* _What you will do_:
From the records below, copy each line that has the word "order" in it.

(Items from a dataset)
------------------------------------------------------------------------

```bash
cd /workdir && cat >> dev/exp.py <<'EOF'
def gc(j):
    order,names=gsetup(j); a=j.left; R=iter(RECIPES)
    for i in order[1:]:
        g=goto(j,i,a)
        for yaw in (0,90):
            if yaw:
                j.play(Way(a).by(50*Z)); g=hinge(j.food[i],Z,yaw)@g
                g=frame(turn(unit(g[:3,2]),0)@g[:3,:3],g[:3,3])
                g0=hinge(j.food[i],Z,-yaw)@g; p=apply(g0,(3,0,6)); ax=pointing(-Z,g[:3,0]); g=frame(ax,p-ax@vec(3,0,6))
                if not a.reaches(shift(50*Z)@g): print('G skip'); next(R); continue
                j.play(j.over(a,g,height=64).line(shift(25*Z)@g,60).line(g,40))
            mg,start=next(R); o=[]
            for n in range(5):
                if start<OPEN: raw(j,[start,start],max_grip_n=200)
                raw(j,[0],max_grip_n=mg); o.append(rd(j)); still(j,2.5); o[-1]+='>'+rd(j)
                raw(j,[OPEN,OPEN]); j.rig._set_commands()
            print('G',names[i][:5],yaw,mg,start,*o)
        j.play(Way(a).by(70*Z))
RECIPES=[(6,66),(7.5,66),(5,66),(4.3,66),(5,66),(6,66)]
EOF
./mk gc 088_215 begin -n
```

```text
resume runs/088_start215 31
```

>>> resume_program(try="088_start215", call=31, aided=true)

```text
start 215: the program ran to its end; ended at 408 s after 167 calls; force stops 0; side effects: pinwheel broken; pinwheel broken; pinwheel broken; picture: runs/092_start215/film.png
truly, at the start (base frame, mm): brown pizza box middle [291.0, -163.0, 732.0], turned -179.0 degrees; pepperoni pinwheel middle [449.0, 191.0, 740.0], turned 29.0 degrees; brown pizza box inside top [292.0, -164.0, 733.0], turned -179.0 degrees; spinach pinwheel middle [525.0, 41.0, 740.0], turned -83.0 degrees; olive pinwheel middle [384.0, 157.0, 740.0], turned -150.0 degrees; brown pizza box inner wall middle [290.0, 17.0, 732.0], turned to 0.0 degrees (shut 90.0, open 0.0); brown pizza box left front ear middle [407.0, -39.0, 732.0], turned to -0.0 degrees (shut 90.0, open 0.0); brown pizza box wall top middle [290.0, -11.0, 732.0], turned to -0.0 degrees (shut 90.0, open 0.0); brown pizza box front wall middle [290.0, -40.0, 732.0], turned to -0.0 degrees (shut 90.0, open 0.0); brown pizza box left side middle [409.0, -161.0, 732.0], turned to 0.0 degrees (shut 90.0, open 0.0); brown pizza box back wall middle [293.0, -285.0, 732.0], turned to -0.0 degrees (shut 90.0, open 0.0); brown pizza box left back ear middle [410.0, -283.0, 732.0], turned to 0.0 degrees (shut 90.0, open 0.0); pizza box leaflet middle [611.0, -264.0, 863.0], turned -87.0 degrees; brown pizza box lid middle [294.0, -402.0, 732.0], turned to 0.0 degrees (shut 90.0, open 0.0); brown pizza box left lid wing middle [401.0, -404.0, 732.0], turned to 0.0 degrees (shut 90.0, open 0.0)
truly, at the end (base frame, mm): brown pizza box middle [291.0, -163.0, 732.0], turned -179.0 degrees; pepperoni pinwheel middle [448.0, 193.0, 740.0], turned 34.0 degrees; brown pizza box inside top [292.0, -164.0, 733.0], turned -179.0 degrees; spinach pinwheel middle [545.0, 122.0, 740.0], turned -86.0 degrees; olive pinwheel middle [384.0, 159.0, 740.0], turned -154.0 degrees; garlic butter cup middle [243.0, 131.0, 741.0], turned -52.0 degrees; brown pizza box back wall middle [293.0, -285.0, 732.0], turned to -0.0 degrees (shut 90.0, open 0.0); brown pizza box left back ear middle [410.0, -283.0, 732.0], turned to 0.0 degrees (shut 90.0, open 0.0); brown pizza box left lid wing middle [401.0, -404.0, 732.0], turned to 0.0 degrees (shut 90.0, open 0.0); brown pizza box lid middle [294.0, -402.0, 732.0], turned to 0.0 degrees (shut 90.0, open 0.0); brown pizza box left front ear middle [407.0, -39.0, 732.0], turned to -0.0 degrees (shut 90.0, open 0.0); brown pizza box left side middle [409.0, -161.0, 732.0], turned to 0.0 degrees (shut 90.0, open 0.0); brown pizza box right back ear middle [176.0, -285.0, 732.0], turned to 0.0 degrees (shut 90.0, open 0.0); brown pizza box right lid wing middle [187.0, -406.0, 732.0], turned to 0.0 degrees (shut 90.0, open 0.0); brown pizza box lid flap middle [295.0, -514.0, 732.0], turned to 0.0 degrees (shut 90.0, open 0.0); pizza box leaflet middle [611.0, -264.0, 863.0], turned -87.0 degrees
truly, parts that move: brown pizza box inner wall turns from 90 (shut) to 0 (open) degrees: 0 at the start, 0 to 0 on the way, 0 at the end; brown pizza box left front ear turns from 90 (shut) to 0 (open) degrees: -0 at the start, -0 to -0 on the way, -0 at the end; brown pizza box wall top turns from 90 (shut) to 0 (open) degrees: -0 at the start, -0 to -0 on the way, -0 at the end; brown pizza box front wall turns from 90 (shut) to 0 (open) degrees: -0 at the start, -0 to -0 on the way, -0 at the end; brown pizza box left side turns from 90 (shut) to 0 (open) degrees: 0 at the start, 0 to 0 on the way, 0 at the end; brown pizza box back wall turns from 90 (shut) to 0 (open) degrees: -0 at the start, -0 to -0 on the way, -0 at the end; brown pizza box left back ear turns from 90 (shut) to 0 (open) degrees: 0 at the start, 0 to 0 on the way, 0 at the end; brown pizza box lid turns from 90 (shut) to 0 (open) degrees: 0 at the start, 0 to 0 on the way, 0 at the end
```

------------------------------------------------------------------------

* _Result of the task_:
    order,names=gsetup(j); a=j.left; R=iter(RECIPES)
    for i in order[1:]:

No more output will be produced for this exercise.